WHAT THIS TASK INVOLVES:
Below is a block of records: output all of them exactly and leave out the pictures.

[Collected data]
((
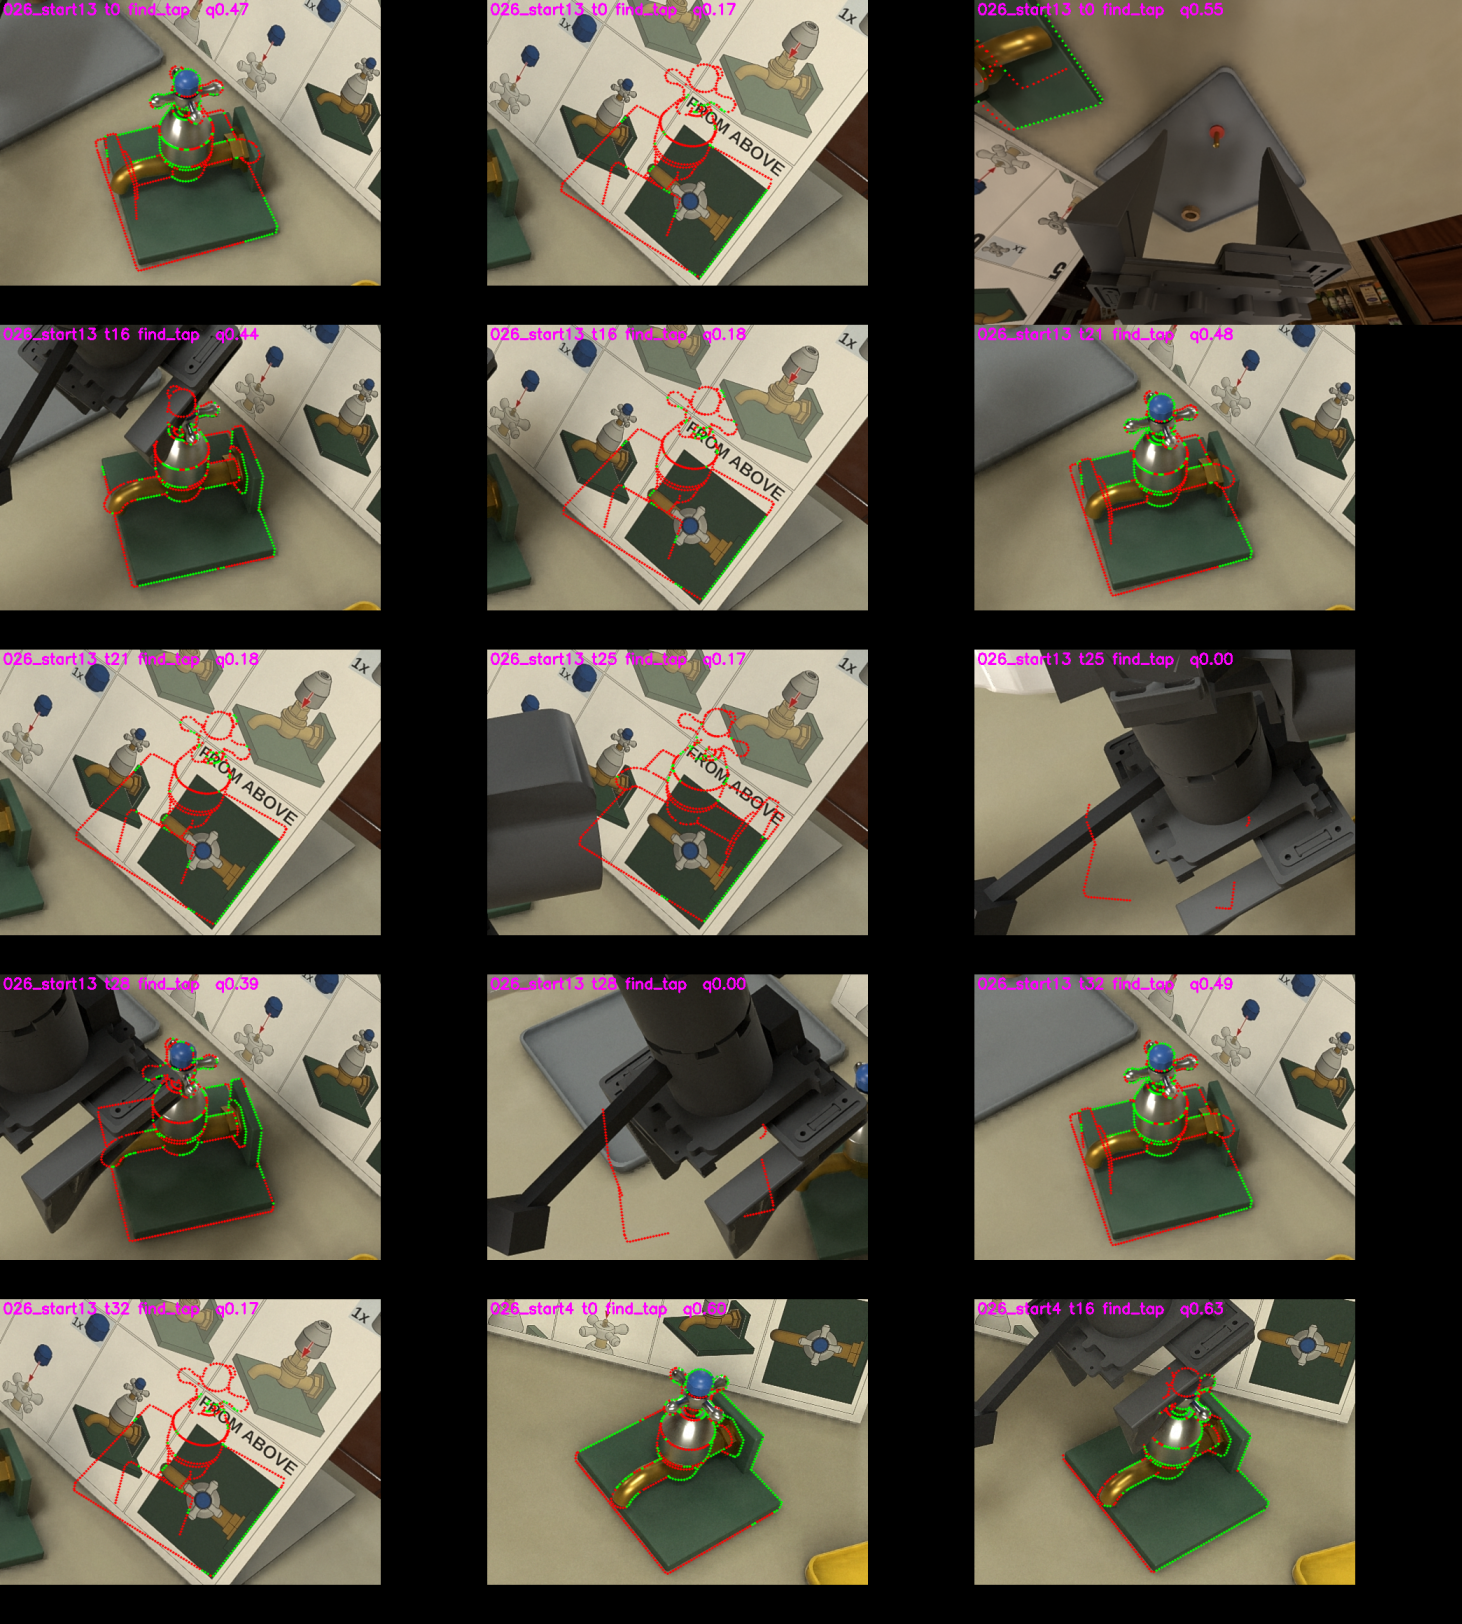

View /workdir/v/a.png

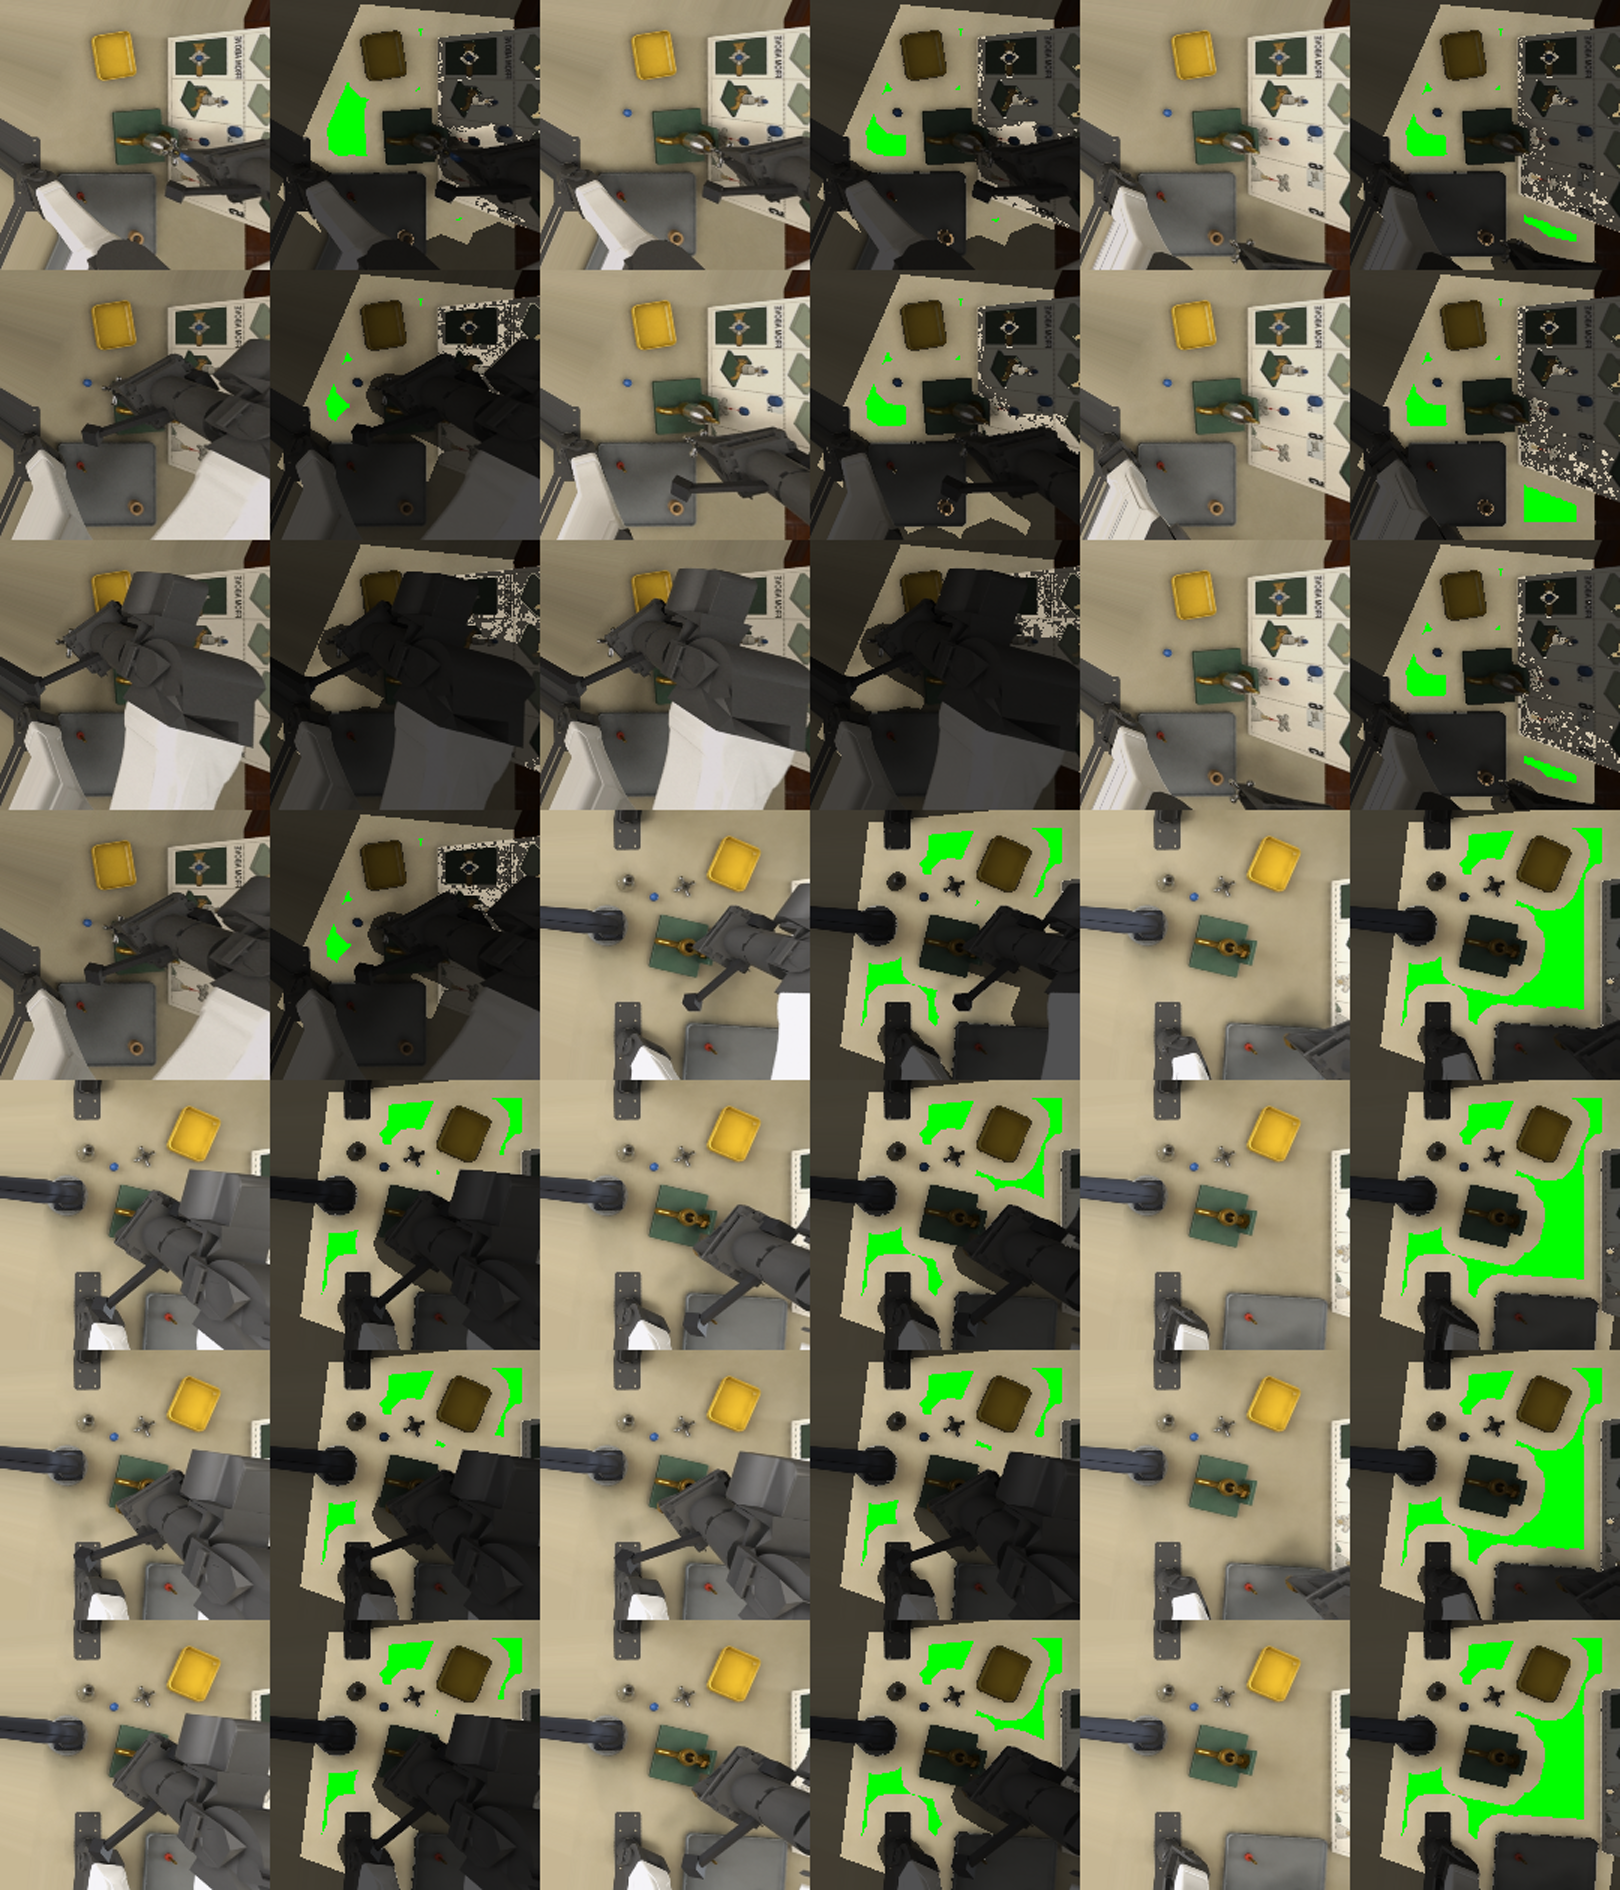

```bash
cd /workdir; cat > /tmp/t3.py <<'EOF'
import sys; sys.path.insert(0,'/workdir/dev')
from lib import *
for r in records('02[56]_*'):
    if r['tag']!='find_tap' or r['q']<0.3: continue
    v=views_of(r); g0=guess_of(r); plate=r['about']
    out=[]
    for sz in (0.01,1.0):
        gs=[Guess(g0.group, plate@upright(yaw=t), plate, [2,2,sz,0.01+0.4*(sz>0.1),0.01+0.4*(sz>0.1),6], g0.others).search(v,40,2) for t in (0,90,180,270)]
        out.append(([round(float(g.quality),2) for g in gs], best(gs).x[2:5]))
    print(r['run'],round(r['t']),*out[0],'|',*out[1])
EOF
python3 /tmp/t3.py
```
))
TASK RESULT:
View /workdir/v/a.png


```bash
cd /workdir; cat > /tmp/t3.py <<'EOF'
import sys; sys.path.insert(0,'/workdir/dev')
from lib import *
for r in records('02[56]_*'):
    if r['tag']!='find_tap' or r['q']<0.3: continue
    v=views_of(r); g0=guess_of(r); plate=r['about']
    out=[]
    for sz in (0.01,1.0):
        gs=[Guess(g0.group, plate@upright(yaw=t), plate, [2,2,sz,0.01+0.4*(sz>0.1),0.01+0.4*(sz>0.1),6], g0.others).search(v,40,2) for t in (0,90,180,270)]
        out.append(([round(float(g.quality),2) for g in gs], best(gs).x[2:5]))
    print(r['run'],round(r['t']),*out[0],'|',*out[1])
EOF
python3 /tmp/t3.py
```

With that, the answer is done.